Leur plus grand concurrent mondial est situé en Asie. Bytedance, propriétaire du géant du matériel VR TikTok et Pico, est le concurrent le plus fort, mais il y a plus de concurrence qui émerge comme Huawei, Tencent et le sable Un monde virtuel.

Les startups européennes sont en retard sur leurs homologues américaines et asiatiques.

L’Europe, en revanche, est largement limitée aux opérateurs spécialisés et aux start-up. Ceux-ci vont de la Finlande Fargoqui produit des écouteurs haut de gamme, en Estonie joueur prêt pour moiune plate-forme d’incarnation cross-game qui a récemment levé 56 millions de dollars lors d’un cycle de financement dirigé par le géant du capital-risque Andreessen Horowitz.

Jake Stott, PDG de Web3 et agence de publicité métaverse le bruitIl est également optimiste sur le fait que le secteur fintech populaire en Europe peut produire de futurs fournisseurs de paiement dans l’espace. Mais il reconnaît qu’ils sont confrontés à des défis importants.

« Historiquement, les startups européennes ont en arrière leurs homologues aux États-Unis et en Asie en ce qui concerne la production de rhinocéros.” L’Europe est également en retard sur les États-Unis en termes de capital-risque levé. C’est peut-être un domaine où le soutien du gouvernement peut aider l’écosystème naissant du continent – en supprimant les obstacles à la croissance et créer des incitations au risque.

Le problème du financement inversé en Europe

Petri Rajhalmi a ses propres plans pour combler le déficit de financement. L’entrepreneur finlandais et son associé, Dave Hayes, ont récemment lancé Projets FOV, la première société de capital-risque à se spécialiser dans les entreprises métavers en phase de démarrage en Europe. En mars, le duo a annoncé un financement de 25 millions d’euros pour des startups en pré-amorçage ou en amorçage.
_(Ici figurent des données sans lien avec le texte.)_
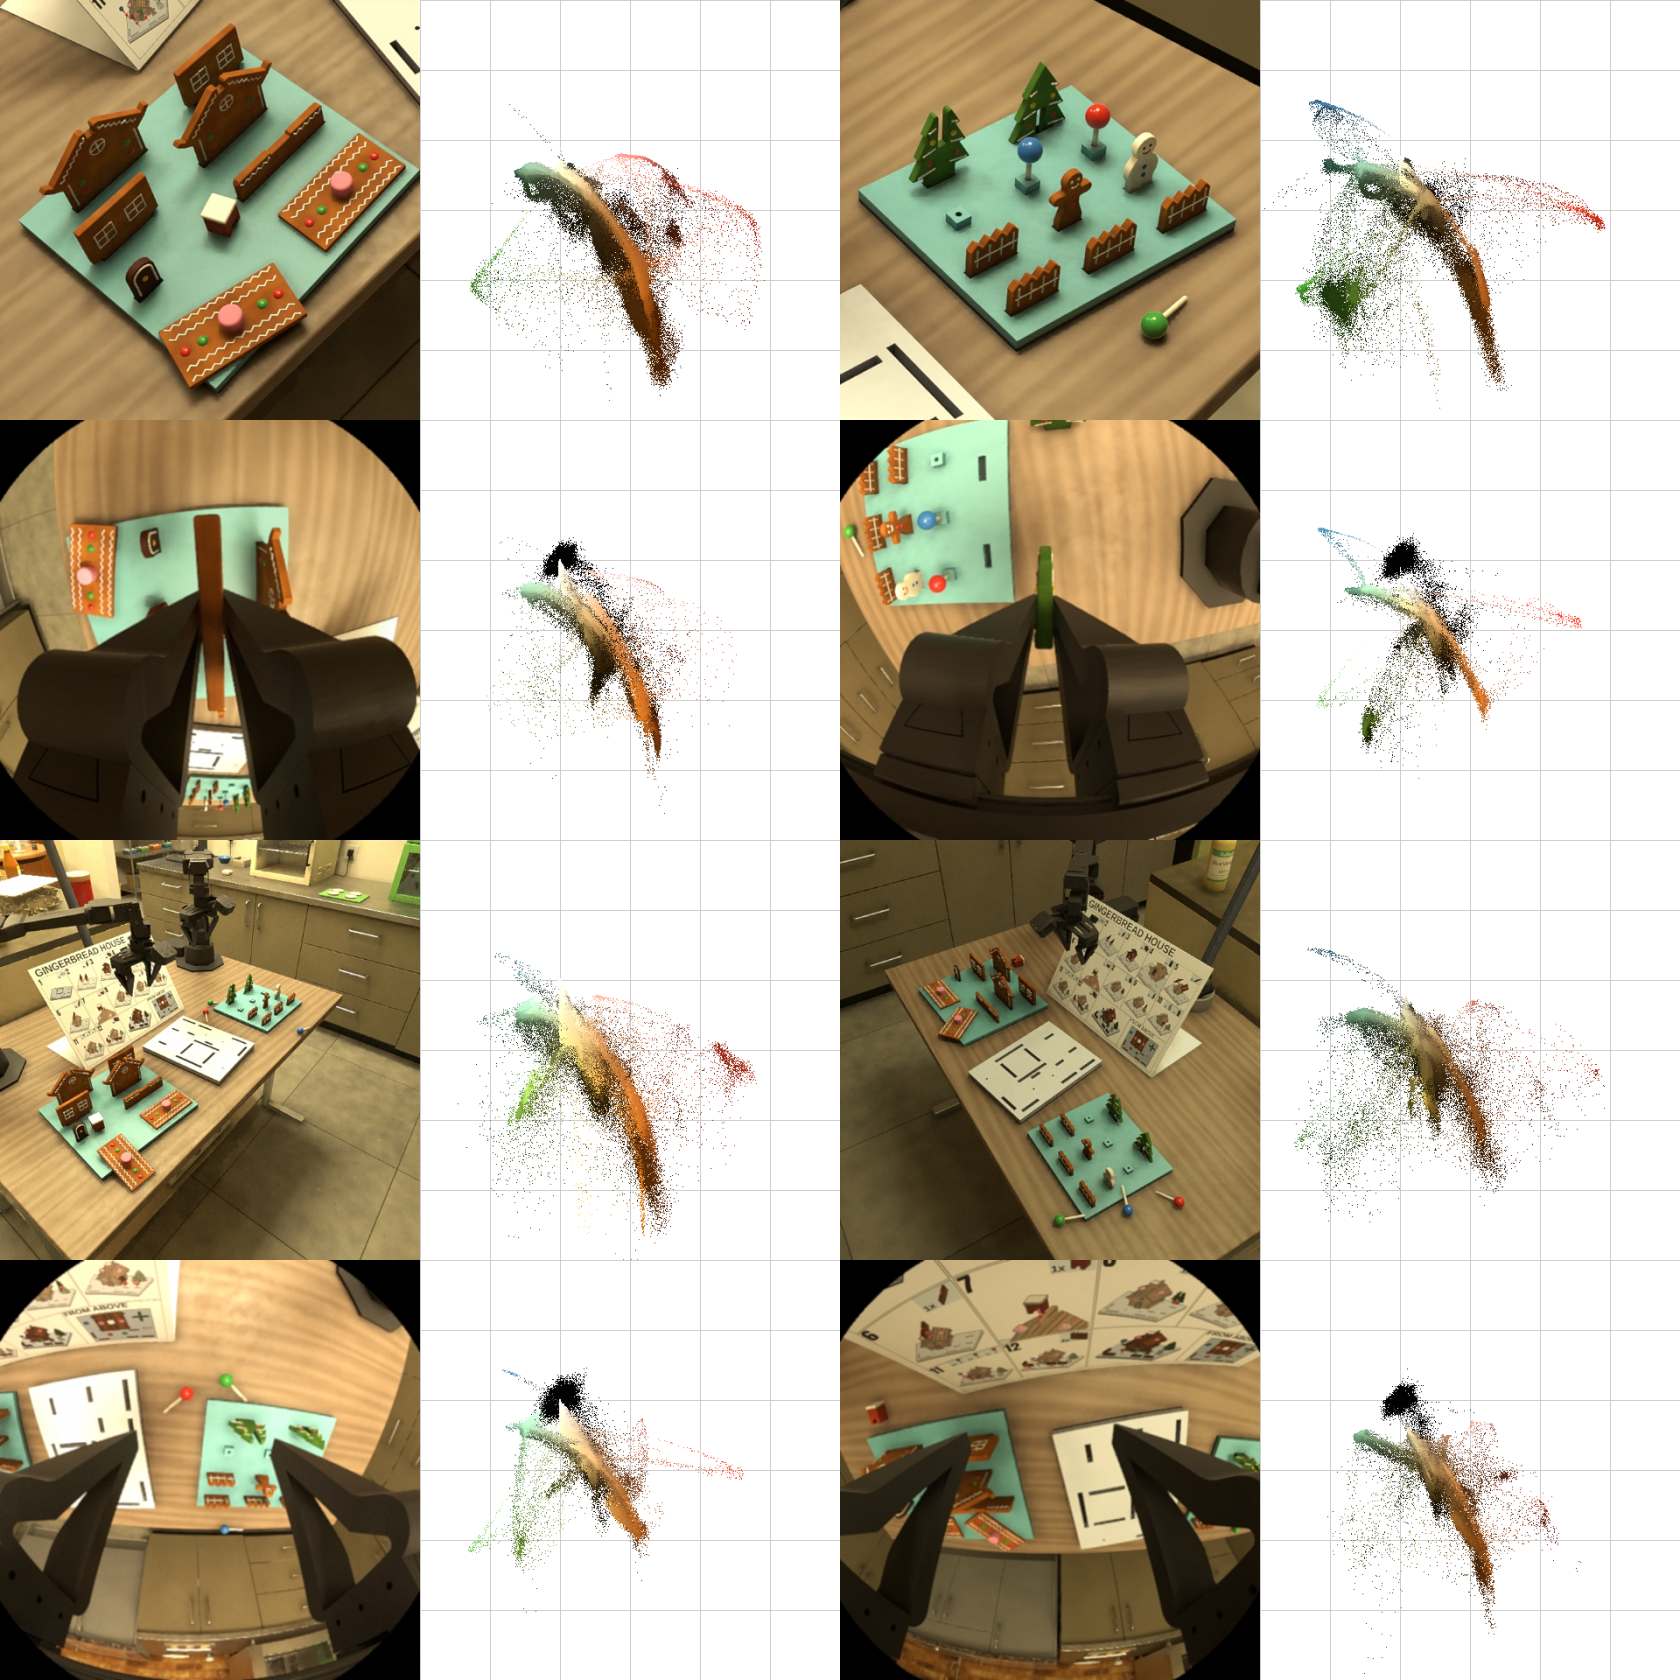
“Nous ne manquons pas de talent, c’est sûr”, déclare Rajalami. “Si vous regardez les fusions et acquisitions historiques, beaucoup d’entreprises américaines [businesses] Le talent venu d’Europe a faibli… La grande question est de savoir comment garder ce talent en Europe ? “

Rajhalmi (à droite) était auparavant directeur général du Nordic XR Startups Fund, tandis que Haynes (à gauche) dirigeait le fonds HTC Vive X de 100 millions de dollars dans la région EMEA.